Chatbots médicos: ¿Son seguros para pedir consejos de salud? Riesgos y límites
Con la creciente popularidad de los chatbots, empresas tecnológicas como OpenAI y Anthropic han desarrollado programas especializados para responder preguntas de salud, aunque enfatizan que no reemplazan la atención profesional médica. En enero, OpenAI lanzó ChatGPT Health, un chatbot diseñado para analizar historiales médicos, aplicaciones de bienestar y datos de dispositivos wearables, manteniendo actualmente una lista de espera. Por su parte, Anthropic ofrece funciones similares a través de su chatbot Claude para ciertos usuarios.
Funciones y advertencias clave
Ambas compañías subrayan que estos modelos de lenguaje extenso no deben usarse para diagnosticar enfermedades ni sustituir consultas con profesionales. Según sus declaraciones, las herramientas pueden:
- Resumir resultados de pruebas médicas complejas
- Preparar a los pacientes para consultas médicas
- Analizar tendencias de salud importantes en historiales médicos
- Proporcionar información más personalizada que búsquedas convencionales en internet
El Dr. Robert Wachter, experto en tecnología médica de la Universidad de California en San Francisco, comentó: "La alternativa a menudo es no hacer nada, o que el paciente improvise. Por eso creo que, si se usan estas herramientas con responsabilidad, se puede obtener información útil".
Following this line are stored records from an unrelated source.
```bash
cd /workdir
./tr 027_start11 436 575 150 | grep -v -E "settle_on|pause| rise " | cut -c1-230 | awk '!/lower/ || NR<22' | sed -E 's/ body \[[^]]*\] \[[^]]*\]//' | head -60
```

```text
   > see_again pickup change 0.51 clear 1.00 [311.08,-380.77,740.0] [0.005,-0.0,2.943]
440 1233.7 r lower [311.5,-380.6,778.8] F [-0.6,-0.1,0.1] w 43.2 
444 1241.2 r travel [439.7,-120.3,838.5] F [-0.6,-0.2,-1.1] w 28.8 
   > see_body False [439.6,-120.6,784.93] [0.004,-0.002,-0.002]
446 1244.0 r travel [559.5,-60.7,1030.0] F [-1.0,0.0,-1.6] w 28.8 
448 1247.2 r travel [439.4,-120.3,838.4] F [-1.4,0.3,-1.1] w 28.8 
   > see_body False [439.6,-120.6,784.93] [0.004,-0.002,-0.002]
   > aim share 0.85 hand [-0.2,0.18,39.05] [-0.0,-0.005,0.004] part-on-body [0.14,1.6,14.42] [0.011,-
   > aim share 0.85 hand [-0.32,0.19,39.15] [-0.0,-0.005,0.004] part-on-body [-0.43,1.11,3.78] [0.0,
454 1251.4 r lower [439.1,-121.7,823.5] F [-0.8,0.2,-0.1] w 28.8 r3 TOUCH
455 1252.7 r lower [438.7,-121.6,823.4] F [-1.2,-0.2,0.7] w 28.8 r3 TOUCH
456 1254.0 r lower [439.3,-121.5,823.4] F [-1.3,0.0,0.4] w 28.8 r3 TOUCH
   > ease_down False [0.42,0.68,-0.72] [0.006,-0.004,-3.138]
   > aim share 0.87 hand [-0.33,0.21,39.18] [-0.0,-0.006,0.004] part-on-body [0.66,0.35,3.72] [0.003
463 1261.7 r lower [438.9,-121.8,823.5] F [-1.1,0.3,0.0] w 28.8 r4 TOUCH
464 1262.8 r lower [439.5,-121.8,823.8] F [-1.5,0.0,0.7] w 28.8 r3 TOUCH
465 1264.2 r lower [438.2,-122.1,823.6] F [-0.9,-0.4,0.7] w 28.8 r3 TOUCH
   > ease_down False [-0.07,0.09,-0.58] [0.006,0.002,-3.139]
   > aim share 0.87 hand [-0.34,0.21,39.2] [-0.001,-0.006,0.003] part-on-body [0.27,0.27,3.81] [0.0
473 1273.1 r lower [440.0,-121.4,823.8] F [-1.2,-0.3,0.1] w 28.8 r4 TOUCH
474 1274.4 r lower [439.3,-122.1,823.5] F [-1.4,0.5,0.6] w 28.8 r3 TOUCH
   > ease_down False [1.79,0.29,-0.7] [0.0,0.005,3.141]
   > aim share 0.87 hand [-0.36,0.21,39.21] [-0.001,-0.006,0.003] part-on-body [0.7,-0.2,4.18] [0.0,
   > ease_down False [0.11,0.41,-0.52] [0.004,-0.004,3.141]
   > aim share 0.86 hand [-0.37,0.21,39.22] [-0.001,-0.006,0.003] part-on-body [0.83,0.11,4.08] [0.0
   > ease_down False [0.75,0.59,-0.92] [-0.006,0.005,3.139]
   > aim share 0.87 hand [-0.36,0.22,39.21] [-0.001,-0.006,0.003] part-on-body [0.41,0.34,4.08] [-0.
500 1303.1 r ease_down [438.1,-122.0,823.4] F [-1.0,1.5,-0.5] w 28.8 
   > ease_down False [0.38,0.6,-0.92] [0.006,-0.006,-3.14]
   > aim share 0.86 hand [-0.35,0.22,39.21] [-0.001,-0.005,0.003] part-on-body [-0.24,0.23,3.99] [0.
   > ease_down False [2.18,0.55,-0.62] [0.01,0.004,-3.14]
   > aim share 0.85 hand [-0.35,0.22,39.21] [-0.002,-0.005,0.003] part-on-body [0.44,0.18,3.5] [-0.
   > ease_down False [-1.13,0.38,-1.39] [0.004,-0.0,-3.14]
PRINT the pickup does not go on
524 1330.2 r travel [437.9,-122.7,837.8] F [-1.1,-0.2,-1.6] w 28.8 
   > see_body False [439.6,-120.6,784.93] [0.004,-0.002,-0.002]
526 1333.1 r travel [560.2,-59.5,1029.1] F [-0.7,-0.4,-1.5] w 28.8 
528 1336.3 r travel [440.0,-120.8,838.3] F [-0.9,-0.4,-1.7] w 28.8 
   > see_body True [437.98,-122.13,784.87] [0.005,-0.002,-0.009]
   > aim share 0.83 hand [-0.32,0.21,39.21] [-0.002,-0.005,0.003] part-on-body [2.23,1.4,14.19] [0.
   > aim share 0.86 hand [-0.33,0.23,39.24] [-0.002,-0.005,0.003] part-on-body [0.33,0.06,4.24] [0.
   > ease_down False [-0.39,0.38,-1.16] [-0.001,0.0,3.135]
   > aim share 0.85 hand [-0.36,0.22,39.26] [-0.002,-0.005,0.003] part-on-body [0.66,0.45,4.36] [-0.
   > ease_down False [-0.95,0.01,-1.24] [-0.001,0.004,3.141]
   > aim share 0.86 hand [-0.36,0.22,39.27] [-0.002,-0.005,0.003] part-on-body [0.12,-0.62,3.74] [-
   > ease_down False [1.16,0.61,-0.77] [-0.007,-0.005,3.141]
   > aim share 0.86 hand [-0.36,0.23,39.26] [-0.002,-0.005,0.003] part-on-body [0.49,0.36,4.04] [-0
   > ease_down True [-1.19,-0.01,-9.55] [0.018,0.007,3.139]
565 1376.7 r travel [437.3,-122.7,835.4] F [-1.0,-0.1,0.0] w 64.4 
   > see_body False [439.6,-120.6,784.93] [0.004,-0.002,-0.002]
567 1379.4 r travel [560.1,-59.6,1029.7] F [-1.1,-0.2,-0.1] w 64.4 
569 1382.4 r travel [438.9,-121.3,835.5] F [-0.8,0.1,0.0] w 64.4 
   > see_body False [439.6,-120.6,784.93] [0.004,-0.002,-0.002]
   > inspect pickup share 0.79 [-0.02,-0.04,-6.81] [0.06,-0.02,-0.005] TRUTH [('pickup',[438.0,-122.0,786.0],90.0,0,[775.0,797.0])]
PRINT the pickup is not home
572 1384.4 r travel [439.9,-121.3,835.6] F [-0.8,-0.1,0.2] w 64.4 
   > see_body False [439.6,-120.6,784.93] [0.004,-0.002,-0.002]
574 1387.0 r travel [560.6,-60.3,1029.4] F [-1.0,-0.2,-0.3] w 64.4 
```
Privacidad y protección de datos médicos
Uno de los aspectos más críticos es que la información compartida con estos chatbots no está protegida por la ley federal HIPAA, que regula la confidencialidad médica en hospitales, consultorios y aseguradoras. El Dr. Lloyd Minor de la Universidad de Stanford advirtió: "Cuando alguien sube su historial médico a un modelo de lenguaje extenso, es muy diferente a entregárselo a un médico nuevo. Los consumidores deben comprender que se aplican estándares de privacidad completamente diferentes".
OpenAI y Anthropic afirman que los datos de salud se mantienen separados de otra información y no se utilizan para entrenar modelos, permitiendo a los usuarios aceptar compartir datos y desconectarse cuando lo deseen.
Cuándo evitar los chatbots y buscar atención profesional
Los expertos son enfáticos en que los chatbots no deben usarse en emergencias médicas. Síntomas como:
- Dificultad para respirar
- Dolor en el pecho
- Dolor de cabeza intenso
requieren atención profesional inmediata. En situaciones menos urgentes, los usuarios deben mantener "un grado de saludable escepticismo", según el Dr. Minor, quien agregó: "Si estás hablando de una decisión médica importante, nunca deberías confiar únicamente en lo que obtienes de un modelo de lenguaje amplio".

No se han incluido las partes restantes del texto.